14 thoughts on “A Road To Victory”

  1. Good God, just reading the headings is scary enough.

    With the exception of FDR and Harry Truman has there EVER been a Democrat Administration who was willing to fight a war, kill the enemy, and win, instead of talking to them and making them “understand our differences”?

    I can tell you this, coming from the troops, our military isn’t happy with the prospect of “fighting” for President BOHICA. They have no idea, or hope, that he’s up to it.

  2. With the exception of FDR and Harry Truman has there EVER been a Democrat Administration who was willing to fight a war, kill the enemy, and win, instead of talking to them and making them “understand our differences”?

    Yes there has been, Steve. There was the Jefferson Davis Administration.

  3. Jim,
    I was kind of thinking of more current times. But you are right about Davis. So we have 3 in 233 years, one of which was the leader of the Confederacy, who was defeated by a Republican.

    That’s not a great track record.

  4. The Jefferson Davis example makes a point. Namely, that in certain parts people cared more about fighting than about being right. When they lost — which was inevitable because their cause made no sense — they first blamed the media and then they very bitterly blamed liberals. They were incapable of blaming themselves.

    And guess what, that’s still the attitude in those same states.

  5. Actually, the answer is the Truman administration.

    Besides Wilson, FDR, Truman, and Clinton, what Democratic president has ever won a war?

    There is another interesting twist to this discussion too. If a President fights a war hard but loses, as for instance Jefferson Davis and Lyndon Johnson did, then he’s just as big a coward as if he didn’t fight at all. Doing what right-wing voters demand counts for nothing if you fail and discredit the cause.

    Actually, soon enough that will be the history that they write for Bush too. That he seemed good at first but was too wobbly with Iran, Iraq, and Afghanistan.

    And in his comments about the south, he demonstrates the mindless bigotry of the left.

    Yeah that was the argument at the time. The abolitionists were the real bigots: they were prejudiced against the South.

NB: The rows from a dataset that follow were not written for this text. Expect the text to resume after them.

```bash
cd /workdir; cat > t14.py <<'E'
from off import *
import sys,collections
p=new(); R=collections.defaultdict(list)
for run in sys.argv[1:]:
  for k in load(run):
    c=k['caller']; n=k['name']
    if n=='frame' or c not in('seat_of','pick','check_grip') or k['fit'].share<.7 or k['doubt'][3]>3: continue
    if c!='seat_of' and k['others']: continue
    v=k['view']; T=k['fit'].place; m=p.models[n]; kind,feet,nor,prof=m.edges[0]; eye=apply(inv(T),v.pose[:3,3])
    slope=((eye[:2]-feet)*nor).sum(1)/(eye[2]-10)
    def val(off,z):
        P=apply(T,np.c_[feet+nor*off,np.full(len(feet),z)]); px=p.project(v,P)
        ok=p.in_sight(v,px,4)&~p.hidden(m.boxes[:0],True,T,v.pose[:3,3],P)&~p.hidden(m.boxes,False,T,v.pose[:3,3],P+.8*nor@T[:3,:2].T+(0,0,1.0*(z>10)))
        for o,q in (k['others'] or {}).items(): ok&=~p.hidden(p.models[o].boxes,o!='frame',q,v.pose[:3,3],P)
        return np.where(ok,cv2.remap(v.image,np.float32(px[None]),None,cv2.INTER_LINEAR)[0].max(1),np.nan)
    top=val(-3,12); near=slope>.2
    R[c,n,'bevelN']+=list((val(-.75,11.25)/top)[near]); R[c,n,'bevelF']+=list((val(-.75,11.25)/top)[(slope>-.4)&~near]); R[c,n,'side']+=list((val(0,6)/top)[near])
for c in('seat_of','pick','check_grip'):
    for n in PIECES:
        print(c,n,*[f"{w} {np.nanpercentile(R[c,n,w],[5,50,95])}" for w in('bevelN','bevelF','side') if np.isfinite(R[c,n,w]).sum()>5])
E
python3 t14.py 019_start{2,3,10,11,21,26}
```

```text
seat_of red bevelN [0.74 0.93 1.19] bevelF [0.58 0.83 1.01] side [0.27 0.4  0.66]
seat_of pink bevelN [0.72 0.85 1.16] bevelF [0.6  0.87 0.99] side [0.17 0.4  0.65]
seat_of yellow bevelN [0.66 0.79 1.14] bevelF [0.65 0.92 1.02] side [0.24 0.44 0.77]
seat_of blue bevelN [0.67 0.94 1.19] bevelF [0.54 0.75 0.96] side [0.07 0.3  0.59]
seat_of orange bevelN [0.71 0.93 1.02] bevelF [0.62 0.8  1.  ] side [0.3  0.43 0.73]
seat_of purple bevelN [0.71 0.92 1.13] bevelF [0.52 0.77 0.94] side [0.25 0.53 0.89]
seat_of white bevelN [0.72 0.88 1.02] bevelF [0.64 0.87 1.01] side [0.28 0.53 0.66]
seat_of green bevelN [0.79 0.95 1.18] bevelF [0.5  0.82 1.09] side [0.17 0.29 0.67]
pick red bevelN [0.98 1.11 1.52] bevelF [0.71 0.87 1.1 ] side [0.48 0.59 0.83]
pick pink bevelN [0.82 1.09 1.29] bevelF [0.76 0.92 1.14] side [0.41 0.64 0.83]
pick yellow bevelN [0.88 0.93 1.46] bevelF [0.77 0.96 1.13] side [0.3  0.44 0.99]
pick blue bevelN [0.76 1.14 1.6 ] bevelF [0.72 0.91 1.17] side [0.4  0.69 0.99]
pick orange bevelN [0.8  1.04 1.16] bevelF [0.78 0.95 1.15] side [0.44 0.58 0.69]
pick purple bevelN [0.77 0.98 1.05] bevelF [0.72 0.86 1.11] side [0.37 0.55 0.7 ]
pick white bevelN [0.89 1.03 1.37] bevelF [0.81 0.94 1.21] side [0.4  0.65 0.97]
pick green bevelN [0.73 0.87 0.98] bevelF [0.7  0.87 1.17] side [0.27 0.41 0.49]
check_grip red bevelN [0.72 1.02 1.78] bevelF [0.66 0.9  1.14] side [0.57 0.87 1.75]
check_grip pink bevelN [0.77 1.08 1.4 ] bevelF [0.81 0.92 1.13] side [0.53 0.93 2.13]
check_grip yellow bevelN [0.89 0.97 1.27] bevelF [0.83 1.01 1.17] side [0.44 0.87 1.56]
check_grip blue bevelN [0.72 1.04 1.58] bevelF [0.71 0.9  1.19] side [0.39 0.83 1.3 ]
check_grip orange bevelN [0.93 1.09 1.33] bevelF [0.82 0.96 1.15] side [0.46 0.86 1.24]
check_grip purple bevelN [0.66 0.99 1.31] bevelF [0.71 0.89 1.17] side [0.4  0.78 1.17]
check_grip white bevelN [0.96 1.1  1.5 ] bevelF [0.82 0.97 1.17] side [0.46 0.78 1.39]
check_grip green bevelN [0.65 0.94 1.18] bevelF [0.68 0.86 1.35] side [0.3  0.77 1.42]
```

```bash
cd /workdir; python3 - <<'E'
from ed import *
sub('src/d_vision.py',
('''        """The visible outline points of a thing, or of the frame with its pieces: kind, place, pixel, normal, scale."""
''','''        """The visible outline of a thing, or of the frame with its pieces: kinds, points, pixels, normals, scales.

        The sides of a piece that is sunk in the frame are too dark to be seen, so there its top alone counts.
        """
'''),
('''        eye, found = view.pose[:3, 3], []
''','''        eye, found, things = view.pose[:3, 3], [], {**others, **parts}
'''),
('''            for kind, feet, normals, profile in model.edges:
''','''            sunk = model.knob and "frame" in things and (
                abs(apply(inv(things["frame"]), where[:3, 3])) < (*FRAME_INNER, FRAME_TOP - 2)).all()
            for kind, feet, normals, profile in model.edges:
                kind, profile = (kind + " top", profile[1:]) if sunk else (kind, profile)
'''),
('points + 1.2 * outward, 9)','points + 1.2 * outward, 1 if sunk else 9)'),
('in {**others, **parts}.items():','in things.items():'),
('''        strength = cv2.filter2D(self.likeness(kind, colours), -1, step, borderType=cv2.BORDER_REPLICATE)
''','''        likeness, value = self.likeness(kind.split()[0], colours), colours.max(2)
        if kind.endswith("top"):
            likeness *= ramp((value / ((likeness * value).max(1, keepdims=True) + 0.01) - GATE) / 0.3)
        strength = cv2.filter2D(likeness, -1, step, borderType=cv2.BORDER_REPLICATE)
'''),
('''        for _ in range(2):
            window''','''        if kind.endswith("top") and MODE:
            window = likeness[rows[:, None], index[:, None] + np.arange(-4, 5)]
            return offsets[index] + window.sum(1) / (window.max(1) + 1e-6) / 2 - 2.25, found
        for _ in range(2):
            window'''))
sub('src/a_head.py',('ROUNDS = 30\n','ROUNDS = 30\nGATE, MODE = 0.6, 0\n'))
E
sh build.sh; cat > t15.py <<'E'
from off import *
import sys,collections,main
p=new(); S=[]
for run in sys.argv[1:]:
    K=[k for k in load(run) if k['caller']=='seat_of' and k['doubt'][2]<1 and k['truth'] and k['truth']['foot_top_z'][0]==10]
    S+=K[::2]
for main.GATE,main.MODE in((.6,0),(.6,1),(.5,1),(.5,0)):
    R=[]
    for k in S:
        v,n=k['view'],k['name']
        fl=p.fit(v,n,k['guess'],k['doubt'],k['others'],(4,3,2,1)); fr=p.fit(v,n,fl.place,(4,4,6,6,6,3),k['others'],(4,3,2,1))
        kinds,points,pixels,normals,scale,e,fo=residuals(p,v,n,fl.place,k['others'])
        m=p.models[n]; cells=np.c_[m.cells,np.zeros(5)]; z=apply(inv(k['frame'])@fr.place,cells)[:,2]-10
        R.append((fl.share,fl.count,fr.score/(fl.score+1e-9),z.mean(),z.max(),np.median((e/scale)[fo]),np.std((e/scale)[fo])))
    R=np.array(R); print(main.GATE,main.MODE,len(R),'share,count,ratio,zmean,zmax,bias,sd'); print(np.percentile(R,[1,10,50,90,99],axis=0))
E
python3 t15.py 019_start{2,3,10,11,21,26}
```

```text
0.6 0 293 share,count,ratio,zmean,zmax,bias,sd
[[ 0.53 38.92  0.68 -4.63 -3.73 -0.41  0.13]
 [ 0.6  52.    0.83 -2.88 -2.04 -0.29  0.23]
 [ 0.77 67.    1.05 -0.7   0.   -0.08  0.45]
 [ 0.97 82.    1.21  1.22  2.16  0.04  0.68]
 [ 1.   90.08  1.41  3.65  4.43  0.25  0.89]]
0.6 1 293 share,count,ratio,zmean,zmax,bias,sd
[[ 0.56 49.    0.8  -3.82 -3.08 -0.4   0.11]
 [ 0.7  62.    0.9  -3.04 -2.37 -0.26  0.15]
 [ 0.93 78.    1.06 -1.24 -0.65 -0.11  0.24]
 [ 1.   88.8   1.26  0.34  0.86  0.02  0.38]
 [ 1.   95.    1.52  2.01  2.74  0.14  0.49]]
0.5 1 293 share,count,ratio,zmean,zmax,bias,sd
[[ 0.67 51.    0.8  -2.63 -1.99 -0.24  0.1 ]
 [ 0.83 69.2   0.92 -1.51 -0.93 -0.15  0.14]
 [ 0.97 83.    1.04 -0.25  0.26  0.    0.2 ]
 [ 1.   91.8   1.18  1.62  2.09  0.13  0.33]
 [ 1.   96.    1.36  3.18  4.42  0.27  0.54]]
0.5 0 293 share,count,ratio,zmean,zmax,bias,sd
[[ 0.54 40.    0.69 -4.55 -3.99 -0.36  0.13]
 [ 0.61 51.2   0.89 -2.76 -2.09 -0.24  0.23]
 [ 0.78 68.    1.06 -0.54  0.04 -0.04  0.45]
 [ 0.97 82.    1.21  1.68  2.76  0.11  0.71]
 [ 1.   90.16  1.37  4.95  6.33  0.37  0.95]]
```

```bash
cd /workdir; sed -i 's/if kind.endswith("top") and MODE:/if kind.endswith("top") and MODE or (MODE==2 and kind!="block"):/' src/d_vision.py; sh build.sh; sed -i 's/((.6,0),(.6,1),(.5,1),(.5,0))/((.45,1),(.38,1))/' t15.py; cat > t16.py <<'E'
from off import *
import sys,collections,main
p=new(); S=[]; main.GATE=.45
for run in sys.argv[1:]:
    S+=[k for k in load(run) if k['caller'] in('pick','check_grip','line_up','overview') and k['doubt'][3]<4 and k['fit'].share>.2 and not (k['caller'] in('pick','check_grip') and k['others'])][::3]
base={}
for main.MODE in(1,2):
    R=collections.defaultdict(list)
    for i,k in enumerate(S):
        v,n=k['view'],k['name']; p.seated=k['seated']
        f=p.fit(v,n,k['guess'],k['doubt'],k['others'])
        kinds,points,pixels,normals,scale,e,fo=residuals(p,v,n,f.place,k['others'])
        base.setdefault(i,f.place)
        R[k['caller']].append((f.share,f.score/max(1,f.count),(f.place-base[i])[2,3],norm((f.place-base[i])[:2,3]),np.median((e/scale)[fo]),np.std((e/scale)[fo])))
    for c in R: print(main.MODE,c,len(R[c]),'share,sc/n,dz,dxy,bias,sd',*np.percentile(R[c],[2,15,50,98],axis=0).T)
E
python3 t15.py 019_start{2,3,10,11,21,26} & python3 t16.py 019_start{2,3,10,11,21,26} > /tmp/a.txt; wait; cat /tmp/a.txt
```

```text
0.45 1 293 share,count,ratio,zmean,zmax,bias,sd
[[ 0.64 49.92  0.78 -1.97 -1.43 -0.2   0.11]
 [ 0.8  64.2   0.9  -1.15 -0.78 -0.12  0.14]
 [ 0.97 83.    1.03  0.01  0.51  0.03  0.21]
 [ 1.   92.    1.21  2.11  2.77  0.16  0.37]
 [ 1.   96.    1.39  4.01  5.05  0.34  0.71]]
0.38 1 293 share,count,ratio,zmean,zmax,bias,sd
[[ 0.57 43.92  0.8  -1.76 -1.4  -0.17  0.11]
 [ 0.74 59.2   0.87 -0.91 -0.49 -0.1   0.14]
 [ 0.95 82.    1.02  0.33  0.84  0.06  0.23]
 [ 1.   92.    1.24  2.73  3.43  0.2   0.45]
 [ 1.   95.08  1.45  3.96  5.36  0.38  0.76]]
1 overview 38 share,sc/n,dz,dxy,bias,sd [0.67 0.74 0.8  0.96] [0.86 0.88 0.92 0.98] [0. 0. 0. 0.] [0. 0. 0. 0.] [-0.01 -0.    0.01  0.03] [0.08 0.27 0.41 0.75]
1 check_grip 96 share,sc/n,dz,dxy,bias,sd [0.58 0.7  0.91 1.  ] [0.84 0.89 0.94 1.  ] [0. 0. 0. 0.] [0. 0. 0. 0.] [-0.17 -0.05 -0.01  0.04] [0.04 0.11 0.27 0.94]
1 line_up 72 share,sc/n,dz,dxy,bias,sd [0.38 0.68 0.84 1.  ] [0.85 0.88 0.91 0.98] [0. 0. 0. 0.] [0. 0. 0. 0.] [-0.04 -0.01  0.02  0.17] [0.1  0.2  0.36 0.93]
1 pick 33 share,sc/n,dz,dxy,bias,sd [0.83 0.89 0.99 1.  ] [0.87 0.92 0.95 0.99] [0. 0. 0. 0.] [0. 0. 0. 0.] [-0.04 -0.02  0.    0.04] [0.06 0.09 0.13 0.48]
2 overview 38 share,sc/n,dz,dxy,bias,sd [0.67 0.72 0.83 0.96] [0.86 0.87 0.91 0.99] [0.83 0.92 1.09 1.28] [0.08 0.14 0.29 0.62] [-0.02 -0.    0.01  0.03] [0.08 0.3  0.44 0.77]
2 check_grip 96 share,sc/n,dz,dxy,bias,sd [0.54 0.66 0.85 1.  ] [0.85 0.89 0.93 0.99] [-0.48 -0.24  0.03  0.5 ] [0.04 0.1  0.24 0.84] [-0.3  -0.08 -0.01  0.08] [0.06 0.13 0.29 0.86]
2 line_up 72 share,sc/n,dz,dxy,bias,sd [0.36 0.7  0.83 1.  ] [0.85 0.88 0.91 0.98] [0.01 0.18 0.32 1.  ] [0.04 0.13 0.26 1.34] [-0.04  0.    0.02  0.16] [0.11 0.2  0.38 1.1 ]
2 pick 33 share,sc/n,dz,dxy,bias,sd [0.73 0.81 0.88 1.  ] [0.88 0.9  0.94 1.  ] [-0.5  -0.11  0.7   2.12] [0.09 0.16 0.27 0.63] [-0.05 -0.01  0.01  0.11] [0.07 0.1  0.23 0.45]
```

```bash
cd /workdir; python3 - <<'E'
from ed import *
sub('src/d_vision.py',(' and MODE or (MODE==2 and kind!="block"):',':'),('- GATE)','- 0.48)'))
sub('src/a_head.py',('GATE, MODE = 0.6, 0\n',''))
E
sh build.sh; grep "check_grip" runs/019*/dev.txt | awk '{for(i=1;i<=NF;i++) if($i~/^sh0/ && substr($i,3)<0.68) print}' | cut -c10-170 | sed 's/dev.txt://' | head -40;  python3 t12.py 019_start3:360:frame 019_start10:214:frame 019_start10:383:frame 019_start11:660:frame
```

  6. Abolitionists weren’t leftists

    That’s exactly what the Radical Republicans were or how they were seen in the 1850s. They weren’t just for Negro equality; they were also feminists, they were vegetarians, they were pacifists, they wanted to ban tobacco, they wanted wealth redistribution, and they were too permissive with immigration. It was the whole deal.

    Well, except for gay rights. That was the one scandalous social objective that even conservatives didn’t consider throwing at the Radical Republicans.

    http://en.wikipedia.org/wiki/File:1856-Republican-party-Fremont-isms-caricature.jpg

  7. Namely, that in certain parts people cared more about fighting than about being right.

    You mean like your comments. Those comments where you blame Republicans or Rand for everything. It is because you just want to argue with us. If that’s not the cause, then I would suspect you would comment less, because I haven’t seen where you routinely agree with the blog host on anything? You always want to argue with him, and you have been proven wrong many times.

  8. > The Jefferson Davis example makes a point. Namely, that in certain parts people cared more about fighting than about being right. When they lost — which was inevitable because their cause made no sense — they first blamed the media and then they very bitterly blamed liberals.

    Actually, they blamed Republicans.

    Note that they had considerable support in the media. But, being Democrats, they’re not happy if anyone is allowed to disagree with them.

  9. Those comments where you blame Republicans or Rand for everything.

    I don’t blame Rand for anything. I disagree with him on many points, but nothing that has gone wrong is his fault.

    As for Republicans, well that really means more than one thing. Republicans voters are in most cases fine people, but even fine people sometimes misplace their trust. Republican politicians are a mixed bag. Some of them are competent statesmen. But some of them are basically modern-day fire eaters and their guidance is just plain bad for America.

    I would suspect you would comment less, because I haven’t seen where you routinely agree with the blog host on anything?

    I actually haven’t been commenting much lately, precisely because it didn’t seem worthwhile to just keep disagreeing. This thread started when I responded to commenter Steve, not to Rand.

    Actually, they blamed Republicans.

    That’s right, Andy, they blamed liberal Republicans. In the 1850s and 1860s, the Republicans were the liberals and the Southern Democrats were the conservatives. Hence the campaign poster in which Fremont is accused of supporting radical liberal causes such as feminism, wealth redistribution, and Negro equality.

  10. > That’s right, Andy, they blamed liberal Republicans.

    Which were mostly repackaged Whigs.

    Note that “liberal Republicans” of the 1860s weren’t “liberal” in the same sense as “liberal democrats” today.

    Note that in the 1960s, it was democrats who were still pushing the same control. Someone else will point out that nothing much has changed.